И этот, как никакой другой заголовок, соответствовал бы и прозе Распутина, и его судьбе, и — характеру. И, бесконечно в это верю, душе.
В девяносто втором году, пятнадцать лет, выходит, назад, я закончил работу над переводом романа адыгейца Юнуса Чуяко «Сказание о Железном Волке», отдал автору текст уже целиком и стал ждать: как он сам примет «русскую версию», как ее поймут и оценят его советчики и добровольные консультанты?
Литературный опыт к этому времени у меня был, казалось, достаточный, «сопротивление материала», как всякого профессионала, лишь вдохновляло. Щедрые возможности, которые свежим глазом разглядел в рукописи Юнуса, не только все ясней потом открывались и в долгих беседах с аульскими жителями, и в размышлениях над книгами о древних адыгских традициях, об истории Кавказа и Кавказской войне — возможности эти прямо-таки непреодолимо затягивали. Не поддаться очарованию народного искусства, древних легенд и фольклора черкесов было попросту невозможно.
Всем этим старался я пропитать чуть ли не всякую строку, но как знать, что из этого вышло?
Но вот Юнус вернулся с рукописью в дом, где в Майкопе живем. Первым делом не только крепко обнял меня — по-русски расцеловал: экзамен по «кавказоведению», как выяснилось, я сдал. Но оставался другой. Может быть, не менее главный.
— А что, если попросить какого-нибудь знаменитого писателя написать предисловие к роману? — предложил Юнус.
— И кого бы ты хотел видеть автором предисловия? — спросил его.
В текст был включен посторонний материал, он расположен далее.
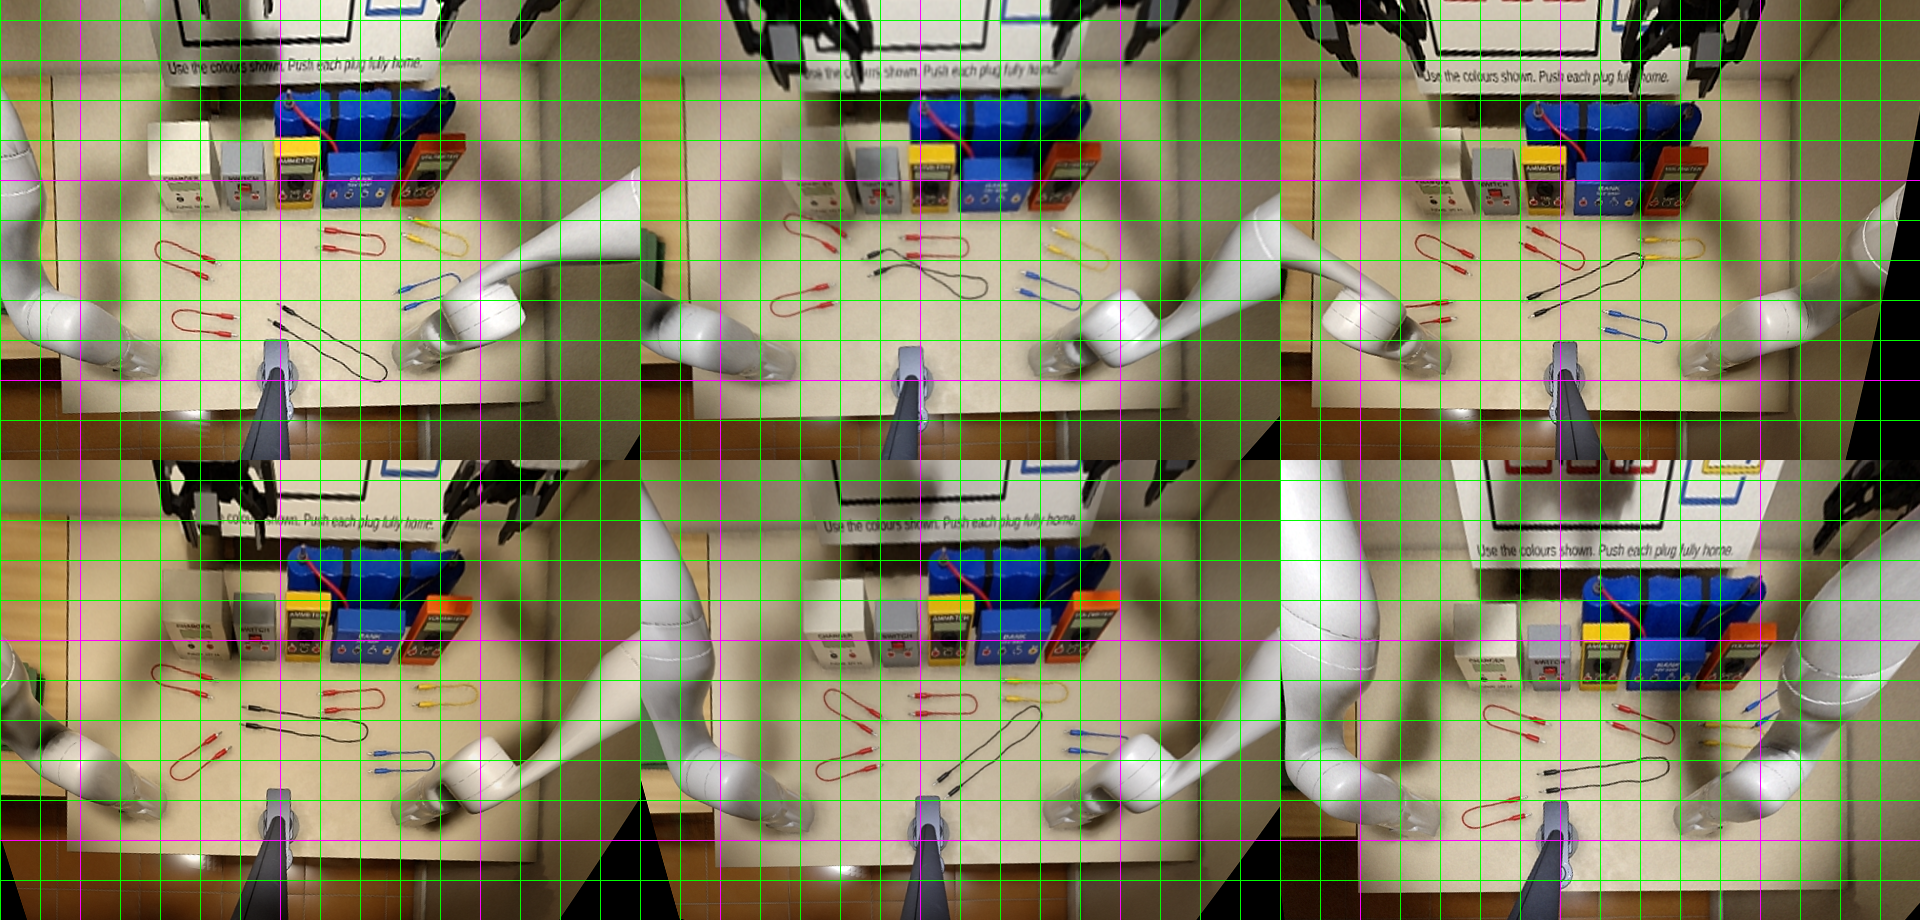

Друг мой взялся перечислять имена «живых классиков»:
— Юрий Бондарев… Михаил Алексеев…
И к тому и к другому относился с большим уважением, обоих достаточно близко знал, и все-таки, все-таки…
— А Валентин Распутин?
И Юнус вскинулся:
— Думаешь, он возьмется?
Зная Валентина Григорьевича еще с сибирских времен, я на это надеялся: и старое товарищество, и прежнее служение идеалам литературной молодости всегда оставались для него делом чести.
Мне как раз предстояло возвращаться в Москву, захватил с собой экземпляр «Сказания…» и прежде всего позвонил Валентину Григорьевичу: хотел бы повидаться. Примешь ненадежного сибирячка-перебежчика, который пытается теперь «приписаться» к черкесам?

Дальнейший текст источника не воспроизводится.